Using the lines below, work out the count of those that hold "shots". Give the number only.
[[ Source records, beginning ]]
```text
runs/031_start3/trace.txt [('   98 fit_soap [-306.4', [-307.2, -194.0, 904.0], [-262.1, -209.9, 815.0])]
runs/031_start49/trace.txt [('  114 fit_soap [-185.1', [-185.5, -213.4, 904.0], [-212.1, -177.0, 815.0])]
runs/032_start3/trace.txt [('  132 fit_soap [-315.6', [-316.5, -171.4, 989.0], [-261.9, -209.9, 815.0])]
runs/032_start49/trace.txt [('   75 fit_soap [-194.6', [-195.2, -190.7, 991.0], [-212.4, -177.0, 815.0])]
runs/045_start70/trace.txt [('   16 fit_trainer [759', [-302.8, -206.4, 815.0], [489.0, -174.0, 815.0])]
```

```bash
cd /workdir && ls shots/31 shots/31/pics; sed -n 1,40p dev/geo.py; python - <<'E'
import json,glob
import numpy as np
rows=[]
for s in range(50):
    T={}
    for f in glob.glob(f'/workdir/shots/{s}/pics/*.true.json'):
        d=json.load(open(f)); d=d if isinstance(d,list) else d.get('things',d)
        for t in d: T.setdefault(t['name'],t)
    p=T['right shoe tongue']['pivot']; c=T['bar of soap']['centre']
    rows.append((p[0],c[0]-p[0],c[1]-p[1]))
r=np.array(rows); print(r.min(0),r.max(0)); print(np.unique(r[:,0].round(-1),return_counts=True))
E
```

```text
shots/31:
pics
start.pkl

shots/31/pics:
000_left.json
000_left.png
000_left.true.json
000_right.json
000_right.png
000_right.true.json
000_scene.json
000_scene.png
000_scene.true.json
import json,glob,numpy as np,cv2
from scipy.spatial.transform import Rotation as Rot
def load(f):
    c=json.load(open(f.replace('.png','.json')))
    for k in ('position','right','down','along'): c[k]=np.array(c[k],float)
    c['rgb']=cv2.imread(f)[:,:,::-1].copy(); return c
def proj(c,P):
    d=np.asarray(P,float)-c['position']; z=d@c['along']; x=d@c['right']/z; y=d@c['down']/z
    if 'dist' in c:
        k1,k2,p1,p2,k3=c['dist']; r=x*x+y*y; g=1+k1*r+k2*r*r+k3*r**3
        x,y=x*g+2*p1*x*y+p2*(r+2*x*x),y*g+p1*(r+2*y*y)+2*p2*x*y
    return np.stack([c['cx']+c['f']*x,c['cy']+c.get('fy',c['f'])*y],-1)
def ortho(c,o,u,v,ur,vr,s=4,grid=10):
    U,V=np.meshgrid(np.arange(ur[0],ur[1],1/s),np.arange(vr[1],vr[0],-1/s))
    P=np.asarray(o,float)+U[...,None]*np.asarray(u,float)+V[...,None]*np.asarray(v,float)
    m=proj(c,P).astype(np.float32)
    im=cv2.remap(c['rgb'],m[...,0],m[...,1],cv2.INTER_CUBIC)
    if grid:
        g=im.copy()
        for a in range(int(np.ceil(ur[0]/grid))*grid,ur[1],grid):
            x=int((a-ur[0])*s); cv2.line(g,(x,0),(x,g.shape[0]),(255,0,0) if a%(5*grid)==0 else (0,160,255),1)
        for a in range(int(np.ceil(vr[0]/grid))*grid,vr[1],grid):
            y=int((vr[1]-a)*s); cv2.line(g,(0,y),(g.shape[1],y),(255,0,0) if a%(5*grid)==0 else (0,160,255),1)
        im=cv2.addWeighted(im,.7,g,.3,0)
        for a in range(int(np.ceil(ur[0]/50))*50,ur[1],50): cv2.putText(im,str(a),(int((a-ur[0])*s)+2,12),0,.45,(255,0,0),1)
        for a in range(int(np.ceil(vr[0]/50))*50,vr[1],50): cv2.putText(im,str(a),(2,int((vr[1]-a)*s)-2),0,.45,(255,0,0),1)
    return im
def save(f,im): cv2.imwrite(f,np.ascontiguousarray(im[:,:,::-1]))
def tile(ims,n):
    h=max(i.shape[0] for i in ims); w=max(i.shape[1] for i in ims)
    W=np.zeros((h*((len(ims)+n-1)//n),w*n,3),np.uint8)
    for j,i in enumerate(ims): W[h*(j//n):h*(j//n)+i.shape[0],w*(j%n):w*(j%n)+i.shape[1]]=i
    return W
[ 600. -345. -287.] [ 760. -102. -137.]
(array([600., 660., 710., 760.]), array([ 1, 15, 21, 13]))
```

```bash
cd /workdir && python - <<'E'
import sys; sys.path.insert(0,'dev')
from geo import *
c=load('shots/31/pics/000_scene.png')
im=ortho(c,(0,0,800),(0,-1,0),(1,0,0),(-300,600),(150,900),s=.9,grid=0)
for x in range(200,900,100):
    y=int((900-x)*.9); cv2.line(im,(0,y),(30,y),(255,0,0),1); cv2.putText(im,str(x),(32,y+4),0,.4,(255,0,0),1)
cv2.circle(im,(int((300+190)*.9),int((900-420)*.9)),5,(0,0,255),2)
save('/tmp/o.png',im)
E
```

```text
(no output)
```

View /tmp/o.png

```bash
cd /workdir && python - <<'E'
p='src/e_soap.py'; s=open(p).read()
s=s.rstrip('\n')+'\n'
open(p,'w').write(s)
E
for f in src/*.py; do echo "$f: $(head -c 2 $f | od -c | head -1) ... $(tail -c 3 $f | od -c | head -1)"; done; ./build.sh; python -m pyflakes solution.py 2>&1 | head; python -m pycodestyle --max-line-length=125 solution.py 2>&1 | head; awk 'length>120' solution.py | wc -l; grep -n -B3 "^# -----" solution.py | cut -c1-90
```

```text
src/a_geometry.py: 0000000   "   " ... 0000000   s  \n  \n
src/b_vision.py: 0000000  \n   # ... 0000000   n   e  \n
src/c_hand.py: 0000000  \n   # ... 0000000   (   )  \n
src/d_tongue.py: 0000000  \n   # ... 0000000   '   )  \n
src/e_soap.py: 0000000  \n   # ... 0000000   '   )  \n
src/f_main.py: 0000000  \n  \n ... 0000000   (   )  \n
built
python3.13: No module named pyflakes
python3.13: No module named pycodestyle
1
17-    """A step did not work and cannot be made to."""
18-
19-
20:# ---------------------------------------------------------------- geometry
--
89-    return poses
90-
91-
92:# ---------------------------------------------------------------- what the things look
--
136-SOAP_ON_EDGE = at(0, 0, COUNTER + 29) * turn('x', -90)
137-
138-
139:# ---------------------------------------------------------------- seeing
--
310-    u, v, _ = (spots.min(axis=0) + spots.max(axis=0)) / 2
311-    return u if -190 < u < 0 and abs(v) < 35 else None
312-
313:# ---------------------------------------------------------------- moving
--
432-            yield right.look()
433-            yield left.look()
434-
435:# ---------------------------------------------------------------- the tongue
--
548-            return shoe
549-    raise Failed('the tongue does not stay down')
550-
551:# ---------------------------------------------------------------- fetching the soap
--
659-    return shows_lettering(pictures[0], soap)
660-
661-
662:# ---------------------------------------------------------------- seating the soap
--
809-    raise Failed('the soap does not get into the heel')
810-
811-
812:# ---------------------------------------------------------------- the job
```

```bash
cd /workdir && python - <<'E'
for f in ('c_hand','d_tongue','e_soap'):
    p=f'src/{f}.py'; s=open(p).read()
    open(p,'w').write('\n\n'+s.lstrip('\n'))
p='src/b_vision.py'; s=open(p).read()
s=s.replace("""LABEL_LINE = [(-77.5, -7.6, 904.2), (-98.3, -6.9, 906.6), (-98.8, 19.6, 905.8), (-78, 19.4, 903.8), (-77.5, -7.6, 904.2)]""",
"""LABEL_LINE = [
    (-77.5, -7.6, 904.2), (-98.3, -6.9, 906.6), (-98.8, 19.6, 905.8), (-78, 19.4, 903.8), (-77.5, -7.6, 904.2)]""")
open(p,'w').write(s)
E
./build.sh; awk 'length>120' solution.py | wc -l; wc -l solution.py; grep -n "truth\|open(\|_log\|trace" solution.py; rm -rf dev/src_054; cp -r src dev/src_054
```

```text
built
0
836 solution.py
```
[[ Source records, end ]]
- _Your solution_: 5